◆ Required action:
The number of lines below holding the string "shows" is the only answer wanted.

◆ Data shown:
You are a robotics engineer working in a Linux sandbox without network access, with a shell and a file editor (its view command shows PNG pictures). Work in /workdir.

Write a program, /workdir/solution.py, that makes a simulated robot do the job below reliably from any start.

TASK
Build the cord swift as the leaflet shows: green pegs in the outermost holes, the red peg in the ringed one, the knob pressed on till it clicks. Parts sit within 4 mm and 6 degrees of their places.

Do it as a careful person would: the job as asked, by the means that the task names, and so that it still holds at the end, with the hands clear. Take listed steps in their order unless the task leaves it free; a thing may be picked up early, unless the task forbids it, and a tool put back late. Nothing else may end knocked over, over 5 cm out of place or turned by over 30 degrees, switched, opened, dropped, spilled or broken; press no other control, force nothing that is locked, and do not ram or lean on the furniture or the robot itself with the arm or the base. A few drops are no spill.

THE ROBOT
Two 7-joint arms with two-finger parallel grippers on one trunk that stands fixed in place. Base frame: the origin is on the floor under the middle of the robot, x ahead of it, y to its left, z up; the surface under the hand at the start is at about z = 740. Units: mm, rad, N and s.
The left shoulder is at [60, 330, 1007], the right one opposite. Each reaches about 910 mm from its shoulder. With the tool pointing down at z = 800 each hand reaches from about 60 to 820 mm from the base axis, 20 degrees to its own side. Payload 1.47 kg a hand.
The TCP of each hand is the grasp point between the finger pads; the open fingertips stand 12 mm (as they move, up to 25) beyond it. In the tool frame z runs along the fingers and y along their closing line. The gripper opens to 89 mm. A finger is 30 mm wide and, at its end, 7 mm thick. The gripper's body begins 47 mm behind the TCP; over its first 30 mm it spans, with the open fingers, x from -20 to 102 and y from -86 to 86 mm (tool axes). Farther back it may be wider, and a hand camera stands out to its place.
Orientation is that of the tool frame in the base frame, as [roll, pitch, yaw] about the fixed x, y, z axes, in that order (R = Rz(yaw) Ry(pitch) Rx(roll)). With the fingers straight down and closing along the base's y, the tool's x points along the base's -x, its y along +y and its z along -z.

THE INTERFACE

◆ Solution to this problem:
2